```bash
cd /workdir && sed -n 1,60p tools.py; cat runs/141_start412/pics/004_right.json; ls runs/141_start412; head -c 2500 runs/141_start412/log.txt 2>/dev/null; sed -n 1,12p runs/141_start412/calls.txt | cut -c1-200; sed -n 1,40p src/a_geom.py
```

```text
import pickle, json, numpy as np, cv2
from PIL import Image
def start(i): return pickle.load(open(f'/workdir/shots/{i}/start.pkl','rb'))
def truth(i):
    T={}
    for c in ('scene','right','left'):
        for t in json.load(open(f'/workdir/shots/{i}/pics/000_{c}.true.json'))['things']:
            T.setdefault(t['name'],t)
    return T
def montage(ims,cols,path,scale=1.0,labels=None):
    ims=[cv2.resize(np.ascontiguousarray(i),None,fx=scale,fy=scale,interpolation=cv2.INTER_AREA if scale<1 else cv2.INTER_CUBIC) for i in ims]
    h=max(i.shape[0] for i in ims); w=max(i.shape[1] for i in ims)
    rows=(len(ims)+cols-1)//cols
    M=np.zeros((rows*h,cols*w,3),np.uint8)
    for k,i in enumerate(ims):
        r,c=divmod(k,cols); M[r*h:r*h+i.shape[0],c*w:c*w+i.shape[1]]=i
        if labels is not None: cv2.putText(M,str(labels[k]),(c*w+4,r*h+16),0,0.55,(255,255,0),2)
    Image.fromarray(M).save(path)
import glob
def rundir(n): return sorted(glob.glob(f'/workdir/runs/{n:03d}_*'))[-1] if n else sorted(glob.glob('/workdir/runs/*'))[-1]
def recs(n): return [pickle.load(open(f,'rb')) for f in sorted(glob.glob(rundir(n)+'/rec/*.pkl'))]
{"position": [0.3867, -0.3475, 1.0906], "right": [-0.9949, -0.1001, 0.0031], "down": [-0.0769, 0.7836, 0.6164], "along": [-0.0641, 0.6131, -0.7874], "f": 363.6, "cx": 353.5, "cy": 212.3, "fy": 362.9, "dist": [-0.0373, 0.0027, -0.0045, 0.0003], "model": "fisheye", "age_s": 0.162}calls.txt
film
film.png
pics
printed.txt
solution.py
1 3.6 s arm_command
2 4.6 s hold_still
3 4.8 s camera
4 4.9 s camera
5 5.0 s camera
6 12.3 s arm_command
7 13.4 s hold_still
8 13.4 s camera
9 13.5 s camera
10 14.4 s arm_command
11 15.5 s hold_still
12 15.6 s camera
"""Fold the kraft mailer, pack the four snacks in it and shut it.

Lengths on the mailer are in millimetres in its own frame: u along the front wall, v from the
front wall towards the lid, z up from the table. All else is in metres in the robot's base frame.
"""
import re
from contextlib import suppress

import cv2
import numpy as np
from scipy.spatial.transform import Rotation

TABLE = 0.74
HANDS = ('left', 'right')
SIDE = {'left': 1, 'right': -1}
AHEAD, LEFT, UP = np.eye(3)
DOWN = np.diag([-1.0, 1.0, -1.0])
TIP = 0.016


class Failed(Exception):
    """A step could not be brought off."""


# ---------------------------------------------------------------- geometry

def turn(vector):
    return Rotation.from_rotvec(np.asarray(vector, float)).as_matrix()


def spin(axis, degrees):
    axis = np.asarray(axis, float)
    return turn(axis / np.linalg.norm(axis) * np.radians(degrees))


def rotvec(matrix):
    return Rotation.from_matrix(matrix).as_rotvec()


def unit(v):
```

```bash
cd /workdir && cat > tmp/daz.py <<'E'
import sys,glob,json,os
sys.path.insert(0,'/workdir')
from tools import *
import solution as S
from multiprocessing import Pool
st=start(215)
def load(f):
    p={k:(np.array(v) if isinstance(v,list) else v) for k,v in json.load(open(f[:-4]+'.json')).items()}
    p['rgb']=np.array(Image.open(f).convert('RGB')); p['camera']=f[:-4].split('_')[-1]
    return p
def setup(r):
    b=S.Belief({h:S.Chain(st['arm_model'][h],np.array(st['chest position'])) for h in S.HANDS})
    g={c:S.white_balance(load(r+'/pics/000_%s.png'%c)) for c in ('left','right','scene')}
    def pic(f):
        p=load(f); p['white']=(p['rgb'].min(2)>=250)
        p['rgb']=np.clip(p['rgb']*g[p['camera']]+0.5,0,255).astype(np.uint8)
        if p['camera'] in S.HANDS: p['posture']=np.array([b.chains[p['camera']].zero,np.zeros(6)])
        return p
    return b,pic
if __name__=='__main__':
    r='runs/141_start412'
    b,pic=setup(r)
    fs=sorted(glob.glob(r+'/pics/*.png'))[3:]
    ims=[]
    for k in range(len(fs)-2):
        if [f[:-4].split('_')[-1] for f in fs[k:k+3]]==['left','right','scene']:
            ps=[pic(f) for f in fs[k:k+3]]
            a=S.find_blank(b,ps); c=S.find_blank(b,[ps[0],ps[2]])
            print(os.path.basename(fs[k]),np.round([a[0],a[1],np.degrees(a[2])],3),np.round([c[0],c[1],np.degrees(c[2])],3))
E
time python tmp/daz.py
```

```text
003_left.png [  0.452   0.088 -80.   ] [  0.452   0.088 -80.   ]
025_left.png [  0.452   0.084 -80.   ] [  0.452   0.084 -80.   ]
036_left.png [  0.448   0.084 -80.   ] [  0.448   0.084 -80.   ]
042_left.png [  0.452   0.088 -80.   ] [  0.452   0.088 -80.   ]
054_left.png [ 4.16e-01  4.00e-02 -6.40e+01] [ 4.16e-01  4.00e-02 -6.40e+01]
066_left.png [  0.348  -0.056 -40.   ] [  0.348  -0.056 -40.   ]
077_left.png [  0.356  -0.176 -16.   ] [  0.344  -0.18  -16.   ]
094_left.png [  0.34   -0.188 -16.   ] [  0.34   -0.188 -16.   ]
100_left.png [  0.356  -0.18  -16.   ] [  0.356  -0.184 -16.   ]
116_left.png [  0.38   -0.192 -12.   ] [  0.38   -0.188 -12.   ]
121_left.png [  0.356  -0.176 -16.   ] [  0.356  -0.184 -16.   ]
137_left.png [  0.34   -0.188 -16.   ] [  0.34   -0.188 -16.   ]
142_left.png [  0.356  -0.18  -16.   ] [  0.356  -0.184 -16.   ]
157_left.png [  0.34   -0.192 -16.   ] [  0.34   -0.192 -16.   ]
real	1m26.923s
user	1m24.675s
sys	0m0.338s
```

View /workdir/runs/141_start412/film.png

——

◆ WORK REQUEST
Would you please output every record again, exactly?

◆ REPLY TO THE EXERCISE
```bash
cd /workdir && sed -n 1,60p tools.py; cat runs/141_start412/pics/004_right.json; ls runs/141_start412; head -c 2500 runs/141_start412/log.txt 2>/dev/null; sed -n 1,12p runs/141_start412/calls.txt | cut -c1-200; sed -n 1,40p src/a_geom.py
```

```text
import pickle, json, numpy as np, cv2
from PIL import Image
def start(i): return pickle.load(open(f'/workdir/shots/{i}/start.pkl','rb'))
def truth(i):
    T={}
    for c in ('scene','right','left'):
        for t in json.load(open(f'/workdir/shots/{i}/pics/000_{c}.true.json'))['things']:
            T.setdefault(t['name'],t)
    return T
def montage(ims,cols,path,scale=1.0,labels=None):
    ims=[cv2.resize(np.ascontiguousarray(i),None,fx=scale,fy=scale,interpolation=cv2.INTER_AREA if scale<1 else cv2.INTER_CUBIC) for i in ims]
    h=max(i.shape[0] for i in ims); w=max(i.shape[1] for i in ims)
    rows=(len(ims)+cols-1)//cols
    M=np.zeros((rows*h,cols*w,3),np.uint8)
    for k,i in enumerate(ims):
        r,c=divmod(k,cols); M[r*h:r*h+i.shape[0],c*w:c*w+i.shape[1]]=i
        if labels is not None: cv2.putText(M,str(labels[k]),(c*w+4,r*h+16),0,0.55,(255,255,0),2)
    Image.fromarray(M).save(path)
import glob
def rundir(n): return sorted(glob.glob(f'/workdir/runs/{n:03d}_*'))[-1] if n else sorted(glob.glob('/workdir/runs/*'))[-1]
def recs(n): return [pickle.load(open(f,'rb')) for f in sorted(glob.glob(rundir(n)+'/rec/*.pkl'))]
{"position": [0.3867, -0.3475, 1.0906], "right": [-0.9949, -0.1001, 0.0031], "down": [-0.0769, 0.7836, 0.6164], "along": [-0.0641, 0.6131, -0.7874], "f": 363.6, "cx": 353.5, "cy": 212.3, "fy": 362.9, "dist": [-0.0373, 0.0027, -0.0045, 0.0003], "model": "fisheye", "age_s": 0.162}calls.txt
film
film.png
pics
printed.txt
solution.py
1 3.6 s arm_command
2 4.6 s hold_still
3 4.8 s camera
4 4.9 s camera
5 5.0 s camera
6 12.3 s arm_command
7 13.4 s hold_still
8 13.4 s camera
9 13.5 s camera
10 14.4 s arm_command
11 15.5 s hold_still
12 15.6 s camera
"""Fold the kraft mailer, pack the four snacks in it and shut it.

Lengths on the mailer are in millimetres in its own frame: u along the front wall, v from the
front wall towards the lid, z up from the table. All else is in metres in the robot's base frame.
"""
import re
from contextlib import suppress

import cv2
import numpy as np
from scipy.spatial.transform import Rotation

TABLE = 0.74
HANDS = ('left', 'right')
SIDE = {'left': 1, 'right': -1}
AHEAD, LEFT, UP = np.eye(3)
DOWN = np.diag([-1.0, 1.0, -1.0])
TIP = 0.016


class Failed(Exception):
    """A step could not be brought off."""


# ---------------------------------------------------------------- geometry

def turn(vector):
    return Rotation.from_rotvec(np.asarray(vector, float)).as_matrix()


def spin(axis, degrees):
    axis = np.asarray(axis, float)
    return turn(axis / np.linalg.norm(axis) * np.radians(degrees))


def rotvec(matrix):
    return Rotation.from_matrix(matrix).as_rotvec()


def unit(v):
```

```bash
cd /workdir && cat > tmp/daz.py <<'E'
import sys,glob,json,os
sys.path.insert(0,'/workdir')
from tools import *
import solution as S
from multiprocessing import Pool
st=start(215)
def load(f):
    p={k:(np.array(v) if isinstance(v,list) else v) for k,v in json.load(open(f[:-4]+'.json')).items()}
    p['rgb']=np.array(Image.open(f).convert('RGB')); p['camera']=f[:-4].split('_')[-1]
    return p
def setup(r):
    b=S.Belief({h:S.Chain(st['arm_model'][h],np.array(st['chest position'])) for h in S.HANDS})
    g={c:S.white_balance(load(r+'/pics/000_%s.png'%c)) for c in ('left','right','scene')}
    def pic(f):
        p=load(f); p['white']=(p['rgb'].min(2)>=250)
        p['rgb']=np.clip(p['rgb']*g[p['camera']]+0.5,0,255).astype(np.uint8)
        if p['camera'] in S.HANDS: p['posture']=np.array([b.chains[p['camera']].zero,np.zeros(6)])
        return p
    return b,pic
if __name__=='__main__':
    r='runs/141_start412'
    b,pic=setup(r)
    fs=sorted(glob.glob(r+'/pics/*.png'))[3:]
    ims=[]
    for k in range(len(fs)-2):
        if [f[:-4].split('_')[-1] for f in fs[k:k+3]]==['left','right','scene']:
            ps=[pic(f) for f in fs[k:k+3]]
            a=S.find_blank(b,ps); c=S.find_blank(b,[ps[0],ps[2]])
            print(os.path.basename(fs[k]),np.round([a[0],a[1],np.degrees(a[2])],3),np.round([c[0],c[1],np.degrees(c[2])],3))
E
time python tmp/daz.py
```

```text
003_left.png [  0.452   0.088 -80.   ] [  0.452   0.088 -80.   ]
025_left.png [  0.452   0.084 -80.   ] [  0.452   0.084 -80.   ]
036_left.png [  0.448   0.084 -80.   ] [  0.448   0.084 -80.   ]
042_left.png [  0.452   0.088 -80.   ] [  0.452   0.088 -80.   ]
054_left.png [ 4.16e-01  4.00e-02 -6.40e+01] [ 4.16e-01  4.00e-02 -6.40e+01]
066_left.png [  0.348  -0.056 -40.   ] [  0.348  -0.056 -40.   ]
077_left.png [  0.356  -0.176 -16.   ] [  0.344  -0.18  -16.   ]
094_left.png [  0.34   -0.188 -16.   ] [  0.34   -0.188 -16.   ]
100_left.png [  0.356  -0.18  -16.   ] [  0.356  -0.184 -16.   ]
116_left.png [  0.38   -0.192 -12.   ] [  0.38   -0.188 -12.   ]
121_left.png [  0.356  -0.176 -16.   ] [  0.356  -0.184 -16.   ]
137_left.png [  0.34   -0.188 -16.   ] [  0.34   -0.188 -16.   ]
142_left.png [  0.356  -0.18  -16.   ] [  0.356  -0.184 -16.   ]
157_left.png [  0.34   -0.192 -16.   ] [  0.34   -0.192 -16.   ]
real	1m26.923s
user	1m24.675s
sys	0m0.338s
```

View /workdir/runs/141_start412/film.png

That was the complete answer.